Question

A man travels 600 km partly by train and partly by car. It takes 8 hours and 40 minutes if he travels 320 km by train and the rest by car. It would take 30 minutes more if he travels 200km by train and rests by car. Find the speed of the train.

Answer 1

Hint:For solving this problem, let the speed of the train be x and the speed of car be y. By using the fact that speed is the ratio of distance and time, we form two equations for two different times as given in the problem. By using this methodology, we can easily solve the problem.

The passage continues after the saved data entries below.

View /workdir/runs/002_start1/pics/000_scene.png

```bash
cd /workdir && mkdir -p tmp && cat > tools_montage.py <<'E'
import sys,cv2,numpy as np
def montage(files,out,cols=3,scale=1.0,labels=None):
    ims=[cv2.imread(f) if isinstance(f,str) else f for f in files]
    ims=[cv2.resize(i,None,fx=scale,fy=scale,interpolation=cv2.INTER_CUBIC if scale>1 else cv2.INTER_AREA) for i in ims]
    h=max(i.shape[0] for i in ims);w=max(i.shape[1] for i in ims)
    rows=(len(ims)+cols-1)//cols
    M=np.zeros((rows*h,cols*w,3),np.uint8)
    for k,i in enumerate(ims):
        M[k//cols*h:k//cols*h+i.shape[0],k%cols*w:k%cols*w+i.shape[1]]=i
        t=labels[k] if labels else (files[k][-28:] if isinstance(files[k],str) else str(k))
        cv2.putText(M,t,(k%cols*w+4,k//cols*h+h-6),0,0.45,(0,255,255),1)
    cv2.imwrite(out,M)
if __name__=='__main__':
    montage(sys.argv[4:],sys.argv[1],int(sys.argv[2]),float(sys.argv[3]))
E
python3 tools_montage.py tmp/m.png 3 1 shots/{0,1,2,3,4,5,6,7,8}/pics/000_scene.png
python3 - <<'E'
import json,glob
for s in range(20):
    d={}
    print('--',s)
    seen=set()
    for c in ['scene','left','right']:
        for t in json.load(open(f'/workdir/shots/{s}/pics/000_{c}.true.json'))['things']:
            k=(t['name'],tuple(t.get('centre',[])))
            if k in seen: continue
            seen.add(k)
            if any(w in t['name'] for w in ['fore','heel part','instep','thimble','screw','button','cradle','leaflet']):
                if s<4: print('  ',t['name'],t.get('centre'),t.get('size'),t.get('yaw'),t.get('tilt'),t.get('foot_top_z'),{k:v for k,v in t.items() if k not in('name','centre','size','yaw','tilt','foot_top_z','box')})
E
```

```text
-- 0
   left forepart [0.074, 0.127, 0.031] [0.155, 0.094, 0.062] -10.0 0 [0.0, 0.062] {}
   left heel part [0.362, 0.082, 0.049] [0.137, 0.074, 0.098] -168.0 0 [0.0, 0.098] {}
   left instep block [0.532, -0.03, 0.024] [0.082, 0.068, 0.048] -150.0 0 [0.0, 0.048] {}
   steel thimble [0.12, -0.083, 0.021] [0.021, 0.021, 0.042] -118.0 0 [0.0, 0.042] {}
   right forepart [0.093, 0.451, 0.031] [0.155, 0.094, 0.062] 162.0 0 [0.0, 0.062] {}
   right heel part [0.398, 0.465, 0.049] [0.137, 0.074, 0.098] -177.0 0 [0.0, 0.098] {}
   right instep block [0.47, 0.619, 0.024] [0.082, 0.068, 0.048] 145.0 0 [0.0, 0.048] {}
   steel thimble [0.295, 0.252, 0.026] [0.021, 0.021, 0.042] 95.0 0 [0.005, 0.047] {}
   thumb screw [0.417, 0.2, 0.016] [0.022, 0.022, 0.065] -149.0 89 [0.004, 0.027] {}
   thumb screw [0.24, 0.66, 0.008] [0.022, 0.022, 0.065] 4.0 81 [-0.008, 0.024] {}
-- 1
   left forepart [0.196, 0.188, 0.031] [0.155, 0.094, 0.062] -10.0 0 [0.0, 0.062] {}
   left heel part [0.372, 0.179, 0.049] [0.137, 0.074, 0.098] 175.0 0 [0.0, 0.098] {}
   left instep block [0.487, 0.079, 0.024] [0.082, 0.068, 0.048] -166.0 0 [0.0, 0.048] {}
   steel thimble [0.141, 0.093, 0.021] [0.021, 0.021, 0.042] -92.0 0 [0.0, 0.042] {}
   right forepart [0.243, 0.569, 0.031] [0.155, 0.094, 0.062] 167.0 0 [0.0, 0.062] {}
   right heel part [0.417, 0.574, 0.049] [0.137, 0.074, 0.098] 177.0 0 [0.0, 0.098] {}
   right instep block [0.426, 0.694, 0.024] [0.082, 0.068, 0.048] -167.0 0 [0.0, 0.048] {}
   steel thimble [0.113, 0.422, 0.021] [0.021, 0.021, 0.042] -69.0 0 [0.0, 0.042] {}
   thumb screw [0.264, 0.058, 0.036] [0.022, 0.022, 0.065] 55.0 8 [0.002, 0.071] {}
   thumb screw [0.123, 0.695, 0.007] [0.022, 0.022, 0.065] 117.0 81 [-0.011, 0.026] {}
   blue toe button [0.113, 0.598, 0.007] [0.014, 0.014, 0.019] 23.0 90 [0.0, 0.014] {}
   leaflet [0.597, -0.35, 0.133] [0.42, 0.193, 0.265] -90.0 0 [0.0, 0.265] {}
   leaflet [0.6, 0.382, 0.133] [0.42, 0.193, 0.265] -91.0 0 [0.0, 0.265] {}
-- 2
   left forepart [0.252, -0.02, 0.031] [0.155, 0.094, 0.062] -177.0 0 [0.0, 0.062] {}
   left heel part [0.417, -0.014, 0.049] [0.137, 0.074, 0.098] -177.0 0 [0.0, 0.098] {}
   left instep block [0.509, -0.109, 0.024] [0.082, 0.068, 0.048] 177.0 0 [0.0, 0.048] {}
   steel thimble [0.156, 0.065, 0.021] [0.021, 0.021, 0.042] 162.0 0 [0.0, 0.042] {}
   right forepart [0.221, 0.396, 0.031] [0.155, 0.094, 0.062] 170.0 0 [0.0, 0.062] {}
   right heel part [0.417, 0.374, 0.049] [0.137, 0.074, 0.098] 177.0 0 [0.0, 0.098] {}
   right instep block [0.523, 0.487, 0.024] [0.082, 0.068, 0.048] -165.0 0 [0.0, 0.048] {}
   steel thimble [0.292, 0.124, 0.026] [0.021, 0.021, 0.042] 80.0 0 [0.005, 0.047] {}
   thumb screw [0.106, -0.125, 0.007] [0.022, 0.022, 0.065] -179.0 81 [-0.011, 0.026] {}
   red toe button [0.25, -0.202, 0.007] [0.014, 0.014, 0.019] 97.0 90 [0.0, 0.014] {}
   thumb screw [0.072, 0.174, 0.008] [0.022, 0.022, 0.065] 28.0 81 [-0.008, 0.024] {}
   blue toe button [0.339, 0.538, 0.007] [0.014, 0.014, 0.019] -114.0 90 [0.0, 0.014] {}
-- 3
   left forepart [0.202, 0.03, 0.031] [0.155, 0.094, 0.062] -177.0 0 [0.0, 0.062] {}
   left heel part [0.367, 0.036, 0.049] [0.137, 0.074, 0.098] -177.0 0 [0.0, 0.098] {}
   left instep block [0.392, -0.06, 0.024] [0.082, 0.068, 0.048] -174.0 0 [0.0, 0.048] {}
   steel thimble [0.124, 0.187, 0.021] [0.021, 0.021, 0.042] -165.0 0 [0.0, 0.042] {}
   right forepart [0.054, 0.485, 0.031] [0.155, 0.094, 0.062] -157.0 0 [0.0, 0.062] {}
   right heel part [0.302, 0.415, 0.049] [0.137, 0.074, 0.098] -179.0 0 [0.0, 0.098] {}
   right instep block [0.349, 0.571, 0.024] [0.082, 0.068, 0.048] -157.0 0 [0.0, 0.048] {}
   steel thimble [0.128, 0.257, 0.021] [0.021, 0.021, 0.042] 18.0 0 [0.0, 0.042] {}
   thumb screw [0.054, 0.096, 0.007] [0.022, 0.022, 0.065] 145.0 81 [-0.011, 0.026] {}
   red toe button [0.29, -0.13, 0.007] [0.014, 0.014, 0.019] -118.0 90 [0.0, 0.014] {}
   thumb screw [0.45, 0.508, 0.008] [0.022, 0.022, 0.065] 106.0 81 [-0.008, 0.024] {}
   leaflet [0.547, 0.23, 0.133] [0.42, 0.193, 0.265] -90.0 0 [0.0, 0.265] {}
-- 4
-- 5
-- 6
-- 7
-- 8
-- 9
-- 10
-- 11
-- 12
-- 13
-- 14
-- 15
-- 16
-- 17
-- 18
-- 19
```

Complete step-by-step answer:
According to the problem, a man travels 600 km partly by train and partly by car. Let the speed of the train be x and the speed of the car be y in km/hr.
As we know that speed is defined as the ratio of distance and time. Therefore, time can be related as:
$\begin{aligned} & \text{speed}=\dfrac{\text{distance}}{\text{time}} \\\ & \text{time = }\dfrac{\text{distance}}{\text{speed}} \\\ \end{aligned}$
A person travels 320km by train and rests by car, then time taken is 8 hours and 40 minutes.
For the train, the time taken is $\dfrac{320}{x}$. For a car, the time taken is $\dfrac{600-320}{y}$.
So, after equating the total time with train and car time,we get
$\begin{aligned} & \dfrac{320}{x}+\dfrac{600-320}{y}=8+\dfrac{40}{60} \\\ & \dfrac{320}{x}+\dfrac{280}{y}=8+\dfrac{2}{3} \\\ & \dfrac{320}{x}+\dfrac{280}{y}=\dfrac{26}{3} \\\ & \dfrac{8}{x}+\dfrac{7}{y}=\dfrac{26}{3\times 40} \\\ & \dfrac{8}{x}+\dfrac{7}{y}=\dfrac{13}{60}\ldots (1) \\\ \end{aligned}$
Again, if the person travels 200 km by train and rests by car, then the time taken is 30 minutes more than the previous time. Similarly we get,
$\begin{aligned} & \dfrac{200}{x}+\dfrac{600-200}{y}=8+\dfrac{40}{60}+\dfrac{30}{60} \\\ & \dfrac{200}{x}+\dfrac{400}{y}=8+\dfrac{2}{3}+\dfrac{1}{2} \\\ & \dfrac{200}{x}+\dfrac{400}{y}=\dfrac{55}{6} \\\ & \dfrac{1}{x}+\dfrac{2}{y}=\dfrac{55}{200\times 6} \\\ & \dfrac{1}{x}+\dfrac{2}{y}=\dfrac{11}{240}\ldots (2) \\\ \end{aligned}$
Multiplying equation (2) with 8 and subtracting it with equation (1), we get
$\begin{aligned} & 8\left( \dfrac{1}{x}+\dfrac{2}{y} \right)-\left( \dfrac{8}{x}+\dfrac{7}{y} \right)=\dfrac{8\times 11}{240}-\dfrac{13}{60} \\\ & \left( \dfrac{8}{x}+\dfrac{16}{y} \right)-\left( \dfrac{8}{x}+\dfrac{7}{y} \right)=\dfrac{88-13\times 4}{240} \\\ & \dfrac{16}{y}-\dfrac{7}{y}=\dfrac{36}{240} \\\ & \dfrac{9}{y}=\dfrac{3}{20} \\\ & y=\dfrac{20\times 9}{3} \\\ & y=60km/hr \\\ \end{aligned}$
Putting in equation (2), we get

& \dfrac{1}{x}+\dfrac{2}{60}=\dfrac{11}{240} \\\ & \dfrac{1}{x}=\dfrac{11}{240}-\dfrac{2}{60} \\\ & \dfrac{1}{x}=\dfrac{11-8}{240} \\\ & \dfrac{1}{x}=\dfrac{3}{240} \\\ & x=\dfrac{240}{3} \\\ & x=80km/hr \\\ \end{aligned}$$ Therefore, the speed of the train is 80 km/hr. Note: This problem could be alternatively solved by letting $u=\dfrac{1}{x}\text{ and }v=\dfrac{1}{y}$. In this way, we obtain two linear equations in simplified form $\left( ax+by+c=0 \right)$. Now by applying simple substitution, we can obtain the answer with less complexity and reduction in calculation.